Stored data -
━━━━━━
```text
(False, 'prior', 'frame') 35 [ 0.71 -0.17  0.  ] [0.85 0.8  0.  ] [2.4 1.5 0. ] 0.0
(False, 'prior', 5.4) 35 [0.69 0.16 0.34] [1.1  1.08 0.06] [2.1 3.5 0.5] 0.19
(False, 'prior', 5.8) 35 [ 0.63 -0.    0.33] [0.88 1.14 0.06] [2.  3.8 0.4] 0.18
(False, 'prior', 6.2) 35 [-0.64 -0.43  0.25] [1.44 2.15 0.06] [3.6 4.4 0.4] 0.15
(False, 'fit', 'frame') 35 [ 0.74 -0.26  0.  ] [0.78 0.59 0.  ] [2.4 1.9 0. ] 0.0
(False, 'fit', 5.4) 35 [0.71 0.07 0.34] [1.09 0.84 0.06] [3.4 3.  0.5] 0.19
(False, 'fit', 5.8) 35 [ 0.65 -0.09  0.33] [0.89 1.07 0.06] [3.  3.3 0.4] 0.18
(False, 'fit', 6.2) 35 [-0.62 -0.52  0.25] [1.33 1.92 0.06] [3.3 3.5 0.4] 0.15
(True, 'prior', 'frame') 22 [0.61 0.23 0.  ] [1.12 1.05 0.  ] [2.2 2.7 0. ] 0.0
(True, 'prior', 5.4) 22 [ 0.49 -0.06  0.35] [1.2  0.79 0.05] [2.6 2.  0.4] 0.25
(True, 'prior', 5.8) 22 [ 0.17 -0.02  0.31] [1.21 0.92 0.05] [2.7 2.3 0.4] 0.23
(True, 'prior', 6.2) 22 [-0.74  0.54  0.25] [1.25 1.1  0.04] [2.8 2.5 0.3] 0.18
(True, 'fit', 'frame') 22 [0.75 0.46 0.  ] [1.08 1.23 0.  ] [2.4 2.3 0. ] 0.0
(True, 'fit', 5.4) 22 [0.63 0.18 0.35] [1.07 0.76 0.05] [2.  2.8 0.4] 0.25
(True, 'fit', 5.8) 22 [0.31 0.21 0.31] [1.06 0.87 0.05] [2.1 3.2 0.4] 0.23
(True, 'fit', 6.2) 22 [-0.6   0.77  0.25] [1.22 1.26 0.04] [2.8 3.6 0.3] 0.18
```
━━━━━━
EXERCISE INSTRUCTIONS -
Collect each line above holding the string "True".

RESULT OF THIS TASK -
(True, 'prior', 'frame') 22 [0.61 0.23 0.  ] [1.12 1.05 0.  ] [2.2 2.7 0. ] 0.0
(True, 'prior', 5.4) 22 [ 0.49 -0.06  0.35] [1.2  0.79 0.05] [2.6 2.  0.4] 0.25
(True, 'prior', 5.8) 22 [ 0.17 -0.02  0.31] [1.21 0.92 0.05] [2.7 2.3 0.4] 0.23
(True, 'prior', 6.2) 22 [-0.74  0.54  0.25] [1.25 1.1  0.04] [2.8 2.5 0.3] 0.18
(True, 'fit', 'frame') 22 [0.75 0.46 0.  ] [1.08 1.23 0.  ] [2.4 2.3 0. ] 0.0
(True, 'fit', 5.4) 22 [0.63 0.18 0.35] [1.07 0.76 0.05] [2.  2.8 0.4] 0.25
(True, 'fit', 5.8) 22 [0.31 0.21 0.31] [1.06 0.87 0.05] [2.1 3.2 0.4] 0.23
(True, 'fit', 6.2) 22 [-0.6   0.77  0.25] [1.22 1.26 0.04] [2.8 3.6 0.3] 0.18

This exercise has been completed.